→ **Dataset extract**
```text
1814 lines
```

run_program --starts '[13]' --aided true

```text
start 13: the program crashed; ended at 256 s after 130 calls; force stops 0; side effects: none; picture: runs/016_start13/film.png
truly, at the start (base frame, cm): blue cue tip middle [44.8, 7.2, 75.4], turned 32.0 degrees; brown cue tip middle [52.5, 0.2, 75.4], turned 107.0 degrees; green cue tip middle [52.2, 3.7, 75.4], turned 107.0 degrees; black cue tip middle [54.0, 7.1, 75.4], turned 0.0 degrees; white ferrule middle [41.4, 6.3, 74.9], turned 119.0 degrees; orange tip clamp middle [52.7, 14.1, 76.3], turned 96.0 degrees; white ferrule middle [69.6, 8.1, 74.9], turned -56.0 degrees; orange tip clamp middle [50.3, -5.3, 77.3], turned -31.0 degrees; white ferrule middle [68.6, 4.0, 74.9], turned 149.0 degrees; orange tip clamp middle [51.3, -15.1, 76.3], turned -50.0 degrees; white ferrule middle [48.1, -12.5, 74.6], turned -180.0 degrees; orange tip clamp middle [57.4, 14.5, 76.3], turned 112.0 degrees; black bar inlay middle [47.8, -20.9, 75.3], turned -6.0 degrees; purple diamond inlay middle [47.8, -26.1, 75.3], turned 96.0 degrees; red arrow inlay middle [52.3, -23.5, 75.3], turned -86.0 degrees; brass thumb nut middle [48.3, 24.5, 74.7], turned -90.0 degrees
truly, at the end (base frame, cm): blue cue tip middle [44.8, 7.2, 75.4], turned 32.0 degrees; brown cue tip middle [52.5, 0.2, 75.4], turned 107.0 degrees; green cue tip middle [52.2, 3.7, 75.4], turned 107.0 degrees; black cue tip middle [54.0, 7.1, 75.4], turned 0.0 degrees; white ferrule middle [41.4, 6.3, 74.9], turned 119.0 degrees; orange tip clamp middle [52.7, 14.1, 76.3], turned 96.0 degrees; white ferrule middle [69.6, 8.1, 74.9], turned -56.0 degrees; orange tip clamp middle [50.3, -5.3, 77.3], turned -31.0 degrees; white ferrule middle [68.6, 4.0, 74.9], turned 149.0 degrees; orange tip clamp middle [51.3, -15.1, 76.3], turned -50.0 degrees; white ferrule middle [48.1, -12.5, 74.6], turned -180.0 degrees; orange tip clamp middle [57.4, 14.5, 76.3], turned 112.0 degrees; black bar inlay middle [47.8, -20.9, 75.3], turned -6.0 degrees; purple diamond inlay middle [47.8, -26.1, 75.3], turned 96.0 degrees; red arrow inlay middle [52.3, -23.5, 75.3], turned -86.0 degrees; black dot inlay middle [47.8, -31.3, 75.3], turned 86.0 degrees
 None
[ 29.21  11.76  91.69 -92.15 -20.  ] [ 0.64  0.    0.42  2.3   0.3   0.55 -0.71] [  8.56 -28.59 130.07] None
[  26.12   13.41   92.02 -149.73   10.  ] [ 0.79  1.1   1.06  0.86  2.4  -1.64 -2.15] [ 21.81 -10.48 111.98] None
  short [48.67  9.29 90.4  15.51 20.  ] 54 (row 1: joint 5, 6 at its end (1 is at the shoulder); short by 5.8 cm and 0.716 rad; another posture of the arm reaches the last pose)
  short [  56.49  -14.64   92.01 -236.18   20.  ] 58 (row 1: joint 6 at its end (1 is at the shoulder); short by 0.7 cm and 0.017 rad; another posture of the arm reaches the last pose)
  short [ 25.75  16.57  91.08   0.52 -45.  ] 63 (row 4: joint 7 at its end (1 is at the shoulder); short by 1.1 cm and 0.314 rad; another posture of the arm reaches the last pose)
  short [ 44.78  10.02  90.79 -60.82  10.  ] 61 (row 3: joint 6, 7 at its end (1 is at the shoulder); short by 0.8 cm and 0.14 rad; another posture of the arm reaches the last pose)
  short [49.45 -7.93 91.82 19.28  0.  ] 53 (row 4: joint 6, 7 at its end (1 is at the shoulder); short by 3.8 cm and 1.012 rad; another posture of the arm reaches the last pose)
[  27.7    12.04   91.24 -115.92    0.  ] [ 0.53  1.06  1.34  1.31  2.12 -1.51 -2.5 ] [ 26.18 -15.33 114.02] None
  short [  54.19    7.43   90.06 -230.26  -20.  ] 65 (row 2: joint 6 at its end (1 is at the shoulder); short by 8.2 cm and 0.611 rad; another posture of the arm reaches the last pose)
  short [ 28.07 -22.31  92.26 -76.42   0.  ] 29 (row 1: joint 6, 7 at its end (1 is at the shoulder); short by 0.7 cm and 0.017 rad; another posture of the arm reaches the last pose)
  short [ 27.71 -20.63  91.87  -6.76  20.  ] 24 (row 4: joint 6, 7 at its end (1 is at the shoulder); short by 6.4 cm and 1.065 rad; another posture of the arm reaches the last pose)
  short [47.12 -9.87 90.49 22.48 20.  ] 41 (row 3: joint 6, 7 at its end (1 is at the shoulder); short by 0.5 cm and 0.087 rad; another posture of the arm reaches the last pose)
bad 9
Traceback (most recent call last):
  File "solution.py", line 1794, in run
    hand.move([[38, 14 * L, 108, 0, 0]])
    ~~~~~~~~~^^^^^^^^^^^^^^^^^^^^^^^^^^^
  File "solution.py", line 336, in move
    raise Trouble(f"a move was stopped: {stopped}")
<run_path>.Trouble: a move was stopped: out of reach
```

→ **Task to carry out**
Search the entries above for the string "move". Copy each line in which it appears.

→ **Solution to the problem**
    hand.move([[38, 14 * L, 108, 0, 0]])
  File "solution.py", line 336, in move
    raise Trouble(f"a move was stopped: {stopped}")
<run_path>.Trouble: a move was stopped: out of reach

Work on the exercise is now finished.